Between 2010 and 2016, the agency found a 249 percent increase in consumer complaints related to renewals, specifically in zip codes designated by Cal Fire as having the greatest wildfire risk. This is coupled with a 217 percent uptick in complaints about rising premiums from clients in the same areas. 

“Insurers are increasingly using computer models to assess the risk of fires for individual homes and deciding that homes in some areas face too high a risk,” Insurance Commissioner Dave Jones stated in a press release. “In the wake of last year’s wildfires, we may see more areas of the state where insurers decline to write.”

The San Francisco Chronicle spoke with Oakland hills resident Anil Prasad who was denied parts of his home insurance coverage because the fire hazard was too high.

The company offered to reinstate his policy but said it wouldn’t cover damage from fires, lightning, windstorms, hail, explosions, riots, civil commotion, aircraft or vehicle crashes, smoke, vandalism, malicious mischief, or volcanic eruptions.

“It seems like the only thing they’ll cover is someone sneezing on my house,” Prasad said.

The CDI report found that third-party wildfire-risk models are not regulated, nor is there a system in place for consumers to appeal a wildfire-risk model score. Additionally, most insurers do not consider wildfire mitigation conducted by homeowners or the community—which involves managing risks like the amount of easily ignited brush on land—either for underwriting or offering a premium credit. The state department is suggesting new legislation to protect the insured from these issues.

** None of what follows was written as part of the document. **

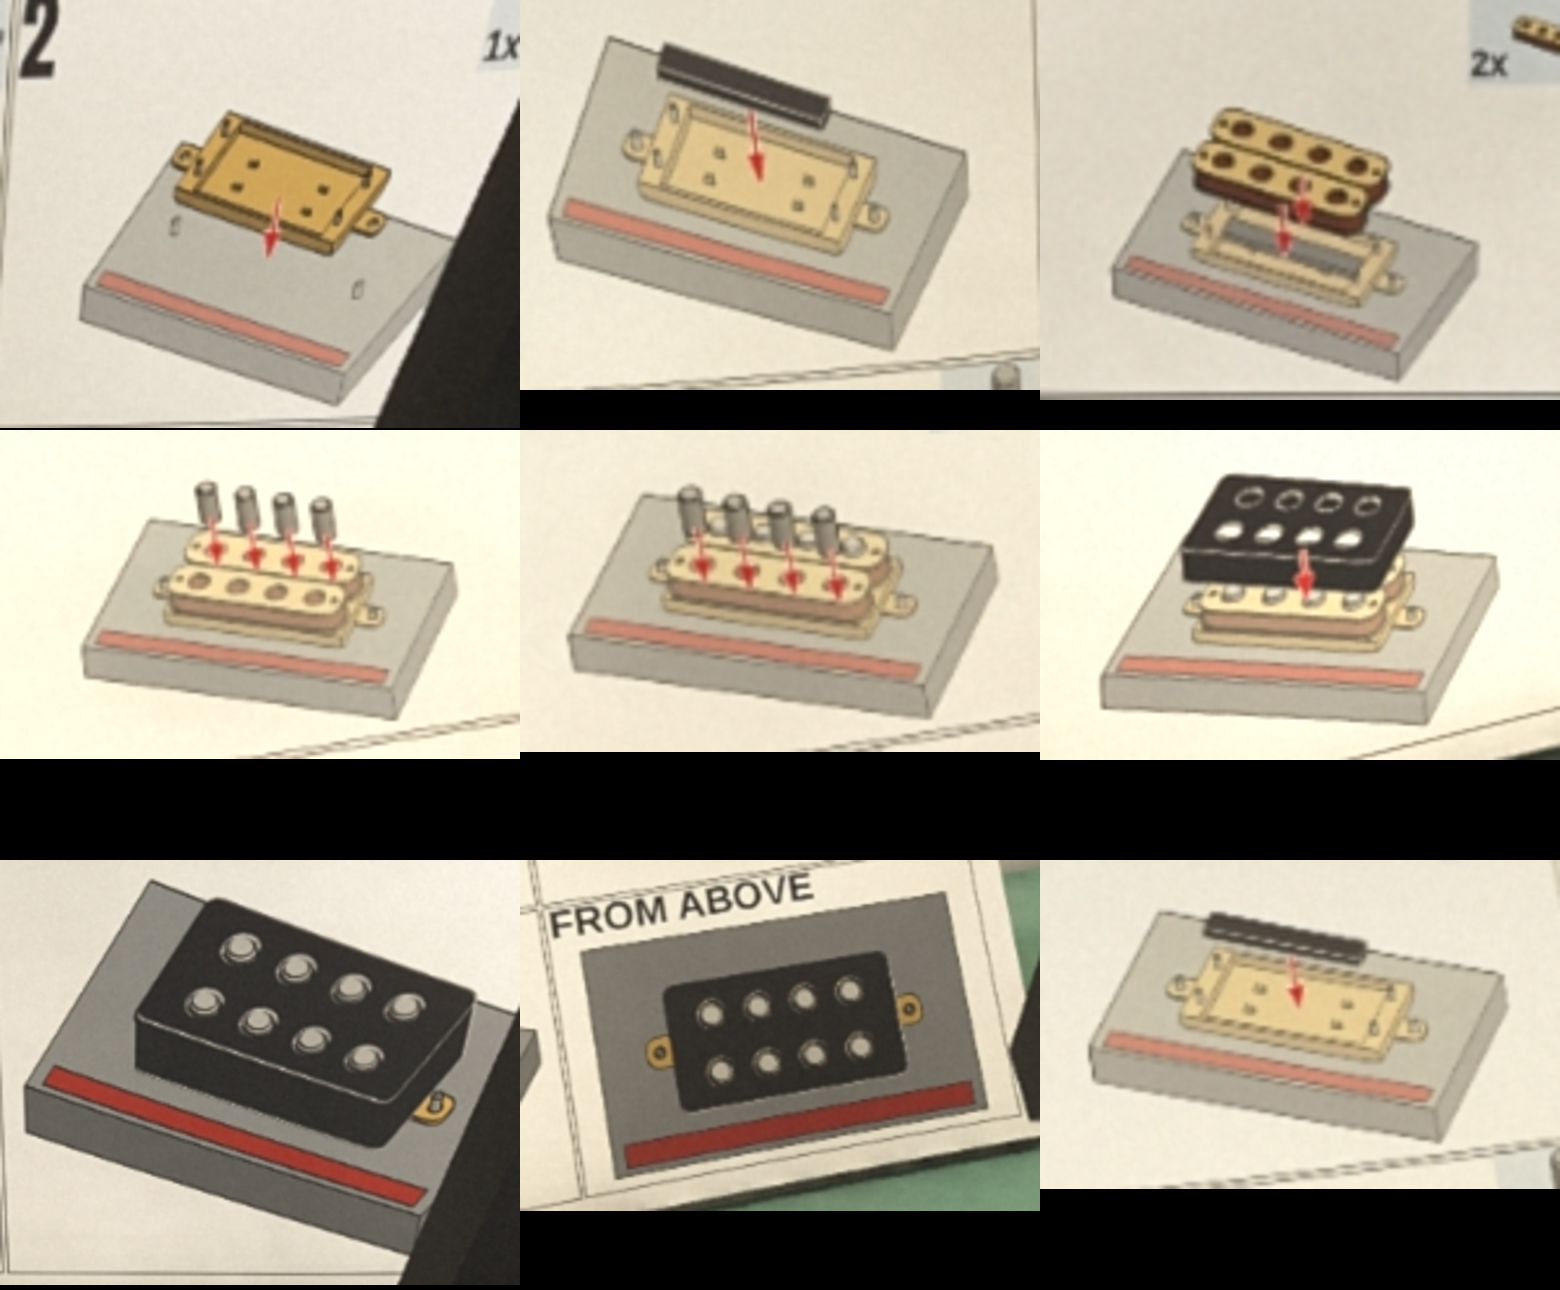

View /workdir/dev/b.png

An estimated 3.6 million people live in California’s WUI, and this number has been steadily increasing in recent decades, according to the US Forest Service.  “Californians are facing more severe, more unpredictable, and more frequent wildfires,” Jones said. “Add to the equation, increasing development in areas more vulnerable to fire and you can see why wildfires are now an everyday threat to life and property for Californians.”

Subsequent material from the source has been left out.